2. Evergrande is the Gorilla, but it is not unique nor is it the first. Below is the debt and equity trading of large stressed developers, in chronological order from when their debt began to fall. (these are USD bonds - onshore debt would be better but data is less accessible)
3. The First Domino: China Fortune Land Development ($61bn of liabilities): Defaulted in January - the first major default of this tightening cycle. Ping An - largest insurer in China - reported a $5.5bn loss relating to China Fortune in its 1H21 results.
4. China South City Holdings ($10bn of liabilities): Bonds trading at 100 as of Jan21 but has consistently traded down since February with a big step down in the past two weeks. Current price: 69. Current yield: 42%.
5. Yuzhou ($21bn of liabilities): Massive debt selloff in late March. Since then, its debt has remained surprisingly sturdy although its equity continues to fall.

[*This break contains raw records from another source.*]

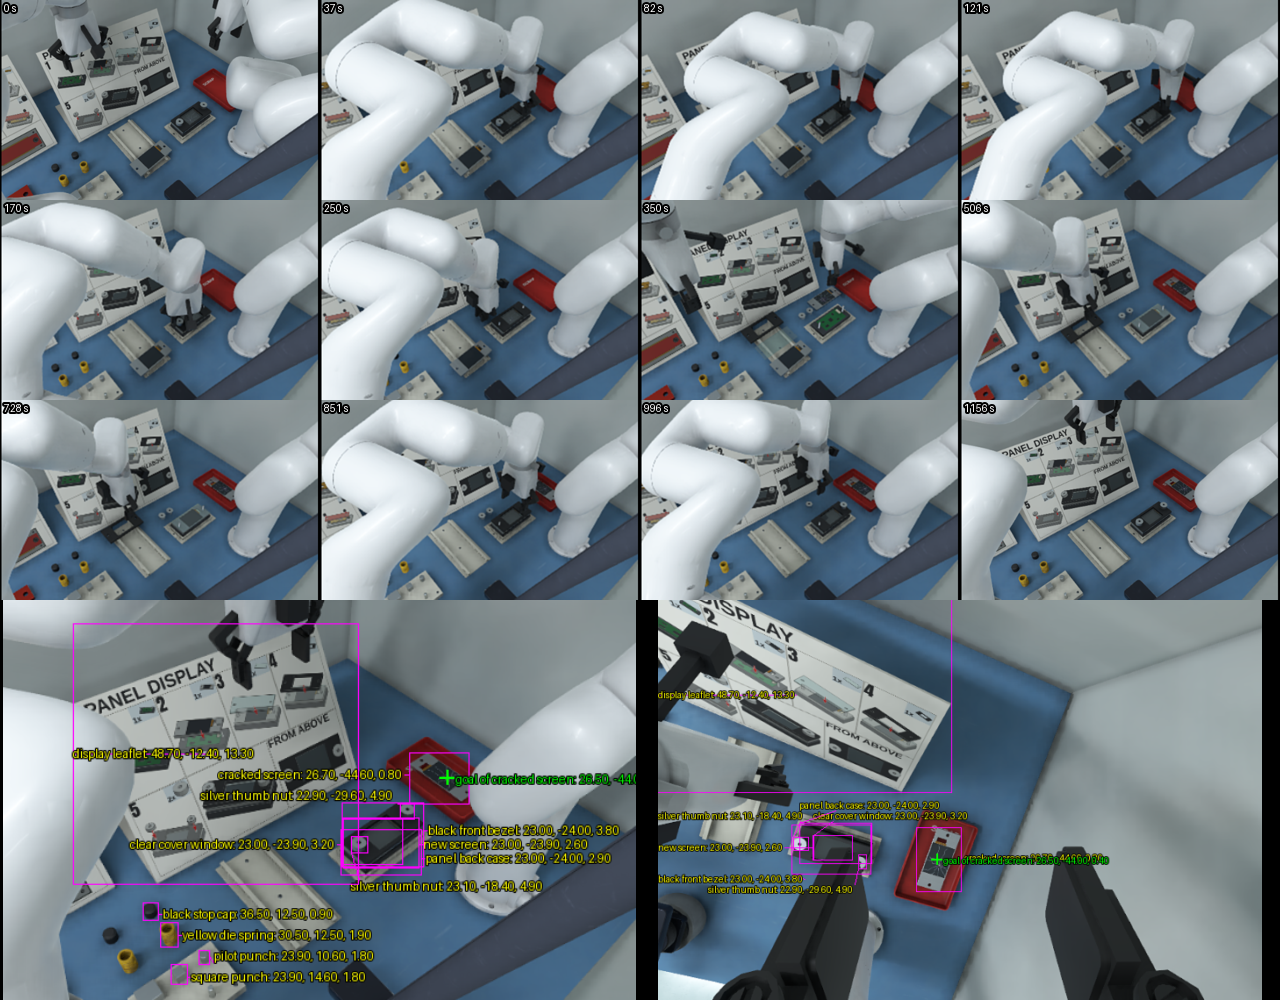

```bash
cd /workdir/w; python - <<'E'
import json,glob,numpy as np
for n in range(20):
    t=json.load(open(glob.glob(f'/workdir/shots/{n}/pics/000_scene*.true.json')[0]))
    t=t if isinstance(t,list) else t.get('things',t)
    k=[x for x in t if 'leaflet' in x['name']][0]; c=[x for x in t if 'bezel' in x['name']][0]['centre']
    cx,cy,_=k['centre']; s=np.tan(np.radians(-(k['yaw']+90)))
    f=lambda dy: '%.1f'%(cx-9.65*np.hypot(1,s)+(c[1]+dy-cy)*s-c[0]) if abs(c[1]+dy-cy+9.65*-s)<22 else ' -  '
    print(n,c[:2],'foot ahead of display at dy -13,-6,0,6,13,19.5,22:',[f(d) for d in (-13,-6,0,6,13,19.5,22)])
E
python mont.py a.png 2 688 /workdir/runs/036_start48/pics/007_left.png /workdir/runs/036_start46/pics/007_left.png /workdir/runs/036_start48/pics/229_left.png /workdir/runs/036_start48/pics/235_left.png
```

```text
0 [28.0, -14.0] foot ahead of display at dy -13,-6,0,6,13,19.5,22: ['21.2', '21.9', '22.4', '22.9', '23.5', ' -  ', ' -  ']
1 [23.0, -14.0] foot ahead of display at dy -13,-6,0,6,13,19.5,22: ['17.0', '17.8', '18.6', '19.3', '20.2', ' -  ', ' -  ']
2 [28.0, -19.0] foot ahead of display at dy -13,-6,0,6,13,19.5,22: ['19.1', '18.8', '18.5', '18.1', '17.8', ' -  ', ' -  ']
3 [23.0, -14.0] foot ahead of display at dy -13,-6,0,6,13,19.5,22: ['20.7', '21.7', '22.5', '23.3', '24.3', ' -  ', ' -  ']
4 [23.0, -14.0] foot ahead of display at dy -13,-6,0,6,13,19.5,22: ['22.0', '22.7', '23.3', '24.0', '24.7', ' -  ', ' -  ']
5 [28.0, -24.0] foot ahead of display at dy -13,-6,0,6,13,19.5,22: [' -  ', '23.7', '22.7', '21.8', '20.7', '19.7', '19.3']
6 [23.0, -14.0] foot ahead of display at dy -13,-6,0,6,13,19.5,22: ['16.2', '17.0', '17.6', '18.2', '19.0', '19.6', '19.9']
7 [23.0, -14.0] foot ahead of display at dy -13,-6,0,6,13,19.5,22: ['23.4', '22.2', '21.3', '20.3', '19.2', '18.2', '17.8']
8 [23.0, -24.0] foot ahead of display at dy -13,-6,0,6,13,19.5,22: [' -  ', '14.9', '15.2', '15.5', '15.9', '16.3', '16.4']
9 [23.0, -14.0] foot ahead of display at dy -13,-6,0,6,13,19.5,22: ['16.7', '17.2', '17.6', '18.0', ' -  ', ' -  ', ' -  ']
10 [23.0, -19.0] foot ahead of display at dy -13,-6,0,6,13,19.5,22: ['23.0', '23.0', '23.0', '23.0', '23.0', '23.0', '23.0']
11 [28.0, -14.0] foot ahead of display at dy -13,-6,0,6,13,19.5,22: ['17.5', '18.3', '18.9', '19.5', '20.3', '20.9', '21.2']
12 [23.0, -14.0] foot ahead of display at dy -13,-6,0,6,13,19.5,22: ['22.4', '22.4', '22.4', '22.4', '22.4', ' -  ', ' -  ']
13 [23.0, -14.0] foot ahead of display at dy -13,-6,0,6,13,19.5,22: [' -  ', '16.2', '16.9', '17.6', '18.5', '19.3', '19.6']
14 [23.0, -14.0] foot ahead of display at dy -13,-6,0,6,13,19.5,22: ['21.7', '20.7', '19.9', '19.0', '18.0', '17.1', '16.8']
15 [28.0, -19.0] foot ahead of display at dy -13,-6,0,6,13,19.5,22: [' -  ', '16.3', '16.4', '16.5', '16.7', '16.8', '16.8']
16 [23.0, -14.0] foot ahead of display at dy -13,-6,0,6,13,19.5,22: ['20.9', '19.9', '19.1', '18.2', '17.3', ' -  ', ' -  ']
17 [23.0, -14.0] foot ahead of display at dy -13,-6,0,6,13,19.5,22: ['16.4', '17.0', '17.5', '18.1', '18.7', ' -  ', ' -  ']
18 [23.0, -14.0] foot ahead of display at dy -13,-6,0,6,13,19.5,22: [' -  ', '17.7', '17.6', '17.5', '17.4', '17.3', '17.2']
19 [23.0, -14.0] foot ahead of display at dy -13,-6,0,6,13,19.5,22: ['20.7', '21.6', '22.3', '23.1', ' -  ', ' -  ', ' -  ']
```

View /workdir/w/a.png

6. Sichuan Languang ($31bn of liabilities): Initial weakness showed up in February but legged down in April before settling at just 25c on the dollar in July. Pricing now solely on recovery.
7. Evergrande ($304bn of liabilities): The Gorilla. You know the story. After surviving a big scare in Sept 2020, its debt stabilized for 9 months, until it began to sink in June. Three months later the most indebted developer in the world is functionally insolvent.
8. Central China Real Estate ($23bn of liabilities):
2024 USD bond prices:
January: 100
July: 87
Sept: 68
9. RiseSun ($36bn of liabilities):
Issued a new USD bonds on January 11th at 100.
Price on July 5: 87.
Price on Sept 6: 59.
*swings in the debt since June show what illiquidity looks like*
10: Sunshine City ($7bn of liabilities):
Smaller fish, same story. Selloff has accelerated in the past 6 weeks. Clearly illiquid but the trend is one-way.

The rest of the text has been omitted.